Theorem 3.7.3. Rothschild and Whinston.
For an instance of the 2-commodity flow problem with Eulerian capacity function and integer-valued capacities and quotas, there exists an integer-valued multicommodity flow \((f_1,f_2)\) if and only if (3.7.1) is satisfied. Moreover, such a multicommodity flow can be found in polynomial time.Proof.
Find the flows \(g\) and \(h\) as in the proof of Theorem 3.7.2. We claim that we can always find \(g\) and \(h\) so that they additionally satisfy \(g(u,v)\equiv h(u,v)\equiv c(u,v)\bmod 2\) for all \(uv\in E(G)\text{.}\) If we can do this, then, by defining \(f_1\) and \(f_2\) as in Theorem 3.7.2, we will actually obtain integer-valued flows.
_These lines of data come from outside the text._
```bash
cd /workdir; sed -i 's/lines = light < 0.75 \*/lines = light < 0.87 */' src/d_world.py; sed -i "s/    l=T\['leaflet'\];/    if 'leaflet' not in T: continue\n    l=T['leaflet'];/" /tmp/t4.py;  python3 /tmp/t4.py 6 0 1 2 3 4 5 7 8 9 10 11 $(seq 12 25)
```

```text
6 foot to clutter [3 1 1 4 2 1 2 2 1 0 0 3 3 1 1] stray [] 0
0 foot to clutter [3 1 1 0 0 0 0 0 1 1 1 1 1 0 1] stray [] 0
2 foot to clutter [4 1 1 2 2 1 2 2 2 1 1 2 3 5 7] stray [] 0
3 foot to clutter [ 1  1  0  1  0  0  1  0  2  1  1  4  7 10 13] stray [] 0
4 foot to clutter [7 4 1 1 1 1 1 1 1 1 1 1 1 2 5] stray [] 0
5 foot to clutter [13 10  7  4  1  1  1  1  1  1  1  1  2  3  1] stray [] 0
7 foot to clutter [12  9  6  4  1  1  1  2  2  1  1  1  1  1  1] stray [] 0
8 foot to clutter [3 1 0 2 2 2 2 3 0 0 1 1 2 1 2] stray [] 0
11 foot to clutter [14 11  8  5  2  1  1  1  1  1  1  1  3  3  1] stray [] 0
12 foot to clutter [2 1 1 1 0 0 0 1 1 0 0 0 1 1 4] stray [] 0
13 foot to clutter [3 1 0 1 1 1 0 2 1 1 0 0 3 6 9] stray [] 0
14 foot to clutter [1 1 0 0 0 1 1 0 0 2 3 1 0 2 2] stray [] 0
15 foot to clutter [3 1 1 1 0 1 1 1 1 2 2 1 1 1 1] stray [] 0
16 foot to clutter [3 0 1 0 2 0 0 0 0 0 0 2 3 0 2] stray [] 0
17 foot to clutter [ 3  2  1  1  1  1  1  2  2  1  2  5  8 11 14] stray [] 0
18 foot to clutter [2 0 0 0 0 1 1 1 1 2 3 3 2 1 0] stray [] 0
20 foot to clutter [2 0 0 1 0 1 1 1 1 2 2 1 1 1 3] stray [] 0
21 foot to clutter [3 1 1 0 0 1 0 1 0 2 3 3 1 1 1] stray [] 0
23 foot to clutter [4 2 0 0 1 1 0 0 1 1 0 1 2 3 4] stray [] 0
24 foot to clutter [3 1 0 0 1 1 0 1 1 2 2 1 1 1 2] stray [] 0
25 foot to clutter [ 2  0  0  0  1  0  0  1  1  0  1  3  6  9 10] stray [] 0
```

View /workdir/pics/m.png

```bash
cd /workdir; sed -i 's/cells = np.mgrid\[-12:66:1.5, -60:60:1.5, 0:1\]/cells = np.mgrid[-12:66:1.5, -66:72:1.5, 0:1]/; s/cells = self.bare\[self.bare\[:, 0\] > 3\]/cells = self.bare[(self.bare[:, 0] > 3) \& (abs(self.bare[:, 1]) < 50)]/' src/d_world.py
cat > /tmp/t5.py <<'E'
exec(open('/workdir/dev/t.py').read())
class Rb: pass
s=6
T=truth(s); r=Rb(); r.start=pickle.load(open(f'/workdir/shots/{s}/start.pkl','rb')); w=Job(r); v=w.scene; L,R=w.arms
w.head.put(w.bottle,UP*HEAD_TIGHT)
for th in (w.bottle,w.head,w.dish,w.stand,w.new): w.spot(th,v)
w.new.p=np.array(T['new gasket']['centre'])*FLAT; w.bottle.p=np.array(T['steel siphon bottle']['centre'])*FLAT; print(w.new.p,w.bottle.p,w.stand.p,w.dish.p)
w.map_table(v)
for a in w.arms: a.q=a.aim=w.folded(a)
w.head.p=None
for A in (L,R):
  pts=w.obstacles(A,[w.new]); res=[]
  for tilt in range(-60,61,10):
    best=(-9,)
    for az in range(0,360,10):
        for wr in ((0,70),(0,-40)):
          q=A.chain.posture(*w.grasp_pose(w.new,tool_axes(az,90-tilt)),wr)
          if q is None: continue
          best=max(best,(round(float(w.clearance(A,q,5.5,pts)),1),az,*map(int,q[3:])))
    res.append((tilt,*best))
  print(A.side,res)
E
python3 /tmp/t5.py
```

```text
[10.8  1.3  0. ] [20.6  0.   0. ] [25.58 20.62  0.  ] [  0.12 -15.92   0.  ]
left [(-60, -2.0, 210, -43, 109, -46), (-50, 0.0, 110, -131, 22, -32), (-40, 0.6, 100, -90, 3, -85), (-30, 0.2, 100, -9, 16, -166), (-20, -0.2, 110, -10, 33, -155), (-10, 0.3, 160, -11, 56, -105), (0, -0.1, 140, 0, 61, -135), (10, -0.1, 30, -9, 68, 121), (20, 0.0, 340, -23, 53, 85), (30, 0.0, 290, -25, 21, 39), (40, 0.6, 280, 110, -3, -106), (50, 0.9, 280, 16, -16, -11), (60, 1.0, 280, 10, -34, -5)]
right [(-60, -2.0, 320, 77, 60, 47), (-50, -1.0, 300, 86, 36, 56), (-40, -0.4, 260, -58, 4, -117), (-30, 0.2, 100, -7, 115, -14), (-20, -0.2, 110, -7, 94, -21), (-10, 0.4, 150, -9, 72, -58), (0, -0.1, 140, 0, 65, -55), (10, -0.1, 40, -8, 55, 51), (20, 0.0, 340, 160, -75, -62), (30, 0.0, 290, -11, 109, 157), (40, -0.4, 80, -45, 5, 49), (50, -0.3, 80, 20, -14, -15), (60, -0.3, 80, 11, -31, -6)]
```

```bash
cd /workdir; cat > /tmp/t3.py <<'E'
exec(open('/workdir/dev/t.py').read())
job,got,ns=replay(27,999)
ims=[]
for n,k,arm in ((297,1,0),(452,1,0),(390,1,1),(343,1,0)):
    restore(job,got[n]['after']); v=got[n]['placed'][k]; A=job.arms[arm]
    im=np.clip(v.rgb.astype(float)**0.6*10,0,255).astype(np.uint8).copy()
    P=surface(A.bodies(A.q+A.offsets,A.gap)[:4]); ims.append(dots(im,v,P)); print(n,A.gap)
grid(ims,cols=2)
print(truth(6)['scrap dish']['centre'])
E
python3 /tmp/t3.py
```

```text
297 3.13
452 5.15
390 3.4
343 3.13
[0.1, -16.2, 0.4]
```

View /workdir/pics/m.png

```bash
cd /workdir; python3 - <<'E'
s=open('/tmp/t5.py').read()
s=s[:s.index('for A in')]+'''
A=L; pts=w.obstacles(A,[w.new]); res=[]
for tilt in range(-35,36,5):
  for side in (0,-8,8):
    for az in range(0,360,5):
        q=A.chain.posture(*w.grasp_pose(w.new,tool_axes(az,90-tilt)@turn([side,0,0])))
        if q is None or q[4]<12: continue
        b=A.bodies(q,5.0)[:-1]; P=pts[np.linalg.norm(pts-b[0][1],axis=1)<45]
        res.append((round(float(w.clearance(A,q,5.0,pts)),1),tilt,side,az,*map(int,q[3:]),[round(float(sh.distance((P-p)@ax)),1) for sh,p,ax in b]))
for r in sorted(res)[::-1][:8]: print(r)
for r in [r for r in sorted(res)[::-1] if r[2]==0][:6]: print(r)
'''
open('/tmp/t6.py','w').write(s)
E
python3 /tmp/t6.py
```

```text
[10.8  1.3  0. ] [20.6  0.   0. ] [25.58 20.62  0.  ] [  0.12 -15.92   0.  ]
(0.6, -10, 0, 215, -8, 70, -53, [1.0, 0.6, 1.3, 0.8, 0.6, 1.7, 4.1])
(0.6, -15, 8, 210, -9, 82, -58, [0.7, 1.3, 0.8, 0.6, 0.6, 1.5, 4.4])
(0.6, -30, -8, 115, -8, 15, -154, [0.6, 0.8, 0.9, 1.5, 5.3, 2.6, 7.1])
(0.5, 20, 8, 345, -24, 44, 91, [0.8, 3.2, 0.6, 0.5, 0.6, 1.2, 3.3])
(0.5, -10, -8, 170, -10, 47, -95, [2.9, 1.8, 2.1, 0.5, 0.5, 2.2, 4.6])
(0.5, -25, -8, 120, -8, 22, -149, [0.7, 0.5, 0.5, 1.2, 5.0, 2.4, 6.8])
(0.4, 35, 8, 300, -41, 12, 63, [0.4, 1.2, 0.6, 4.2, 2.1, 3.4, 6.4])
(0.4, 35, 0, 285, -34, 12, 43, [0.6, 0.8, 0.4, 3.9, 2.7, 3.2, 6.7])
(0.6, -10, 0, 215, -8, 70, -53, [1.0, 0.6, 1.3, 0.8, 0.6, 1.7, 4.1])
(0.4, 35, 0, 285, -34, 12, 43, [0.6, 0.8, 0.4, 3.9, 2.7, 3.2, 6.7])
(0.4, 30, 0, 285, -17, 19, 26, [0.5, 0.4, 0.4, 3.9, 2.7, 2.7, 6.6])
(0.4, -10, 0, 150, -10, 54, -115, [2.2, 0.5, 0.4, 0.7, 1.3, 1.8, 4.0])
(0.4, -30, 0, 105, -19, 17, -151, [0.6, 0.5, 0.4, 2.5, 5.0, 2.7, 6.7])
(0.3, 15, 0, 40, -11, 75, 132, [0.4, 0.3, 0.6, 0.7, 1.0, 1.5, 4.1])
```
To this end, let \(X\) be the set of all edges \(uv\) of \(G\) such that \(g(u,v)\not\equiv c(u,v)\bmod 2\text{.}\) For each vertex \(u\text{,}\) let \(d_X(u)\) be the number of edges of \(X\) incident with \(u\text{.}\) Then \(d_X(u)\) is the sum of \(g(u,v)-c(u,v)\) reduced modulo \(2\) over all \(v\in V(G)\text{.}\) Thus,
\begin{equation*}
d_X(u)\equiv\sum_{v\in V(G)}\left(g(u,v)-c(u,v)\right)\bmod 2.
\end{equation*}
If \(u\in\{s_1,s_2,t_1,t_2\}\text{,}\) then the right side is zero by the fact that \(g\) came from a flow of value \(q_1+q_2\) from \(s\) to \(t\) and the fact that the sum of capacities of arcs incident with \(u\) is \(q_1\) or \(q_2\) (whichever is appropriate). For other vertices \(u\text{,}\) the right side is \(0\bmod 2\) due to the fact that \(g\) satisfies the flow condition and \(c\) is Eulerian. So, \(d_X(u)\) is even for every vertex \(u\text{.}\) If \(X\neq \emptyset\text{,}\) then there exists a cycle in \((V(G),X)\text{.}\) We can then follow along this cycle and increase the flow value on each edge by \(1\text{.}\) Since \(g\) originally respected the capacity function and \(g(u,v)\neq c(u,v)\) for every edge on this cycle, the new flow respects the capacity function. We can repeat this until \(X=\emptyset\text{.}\) The function \(h\) can be dealt with similarly.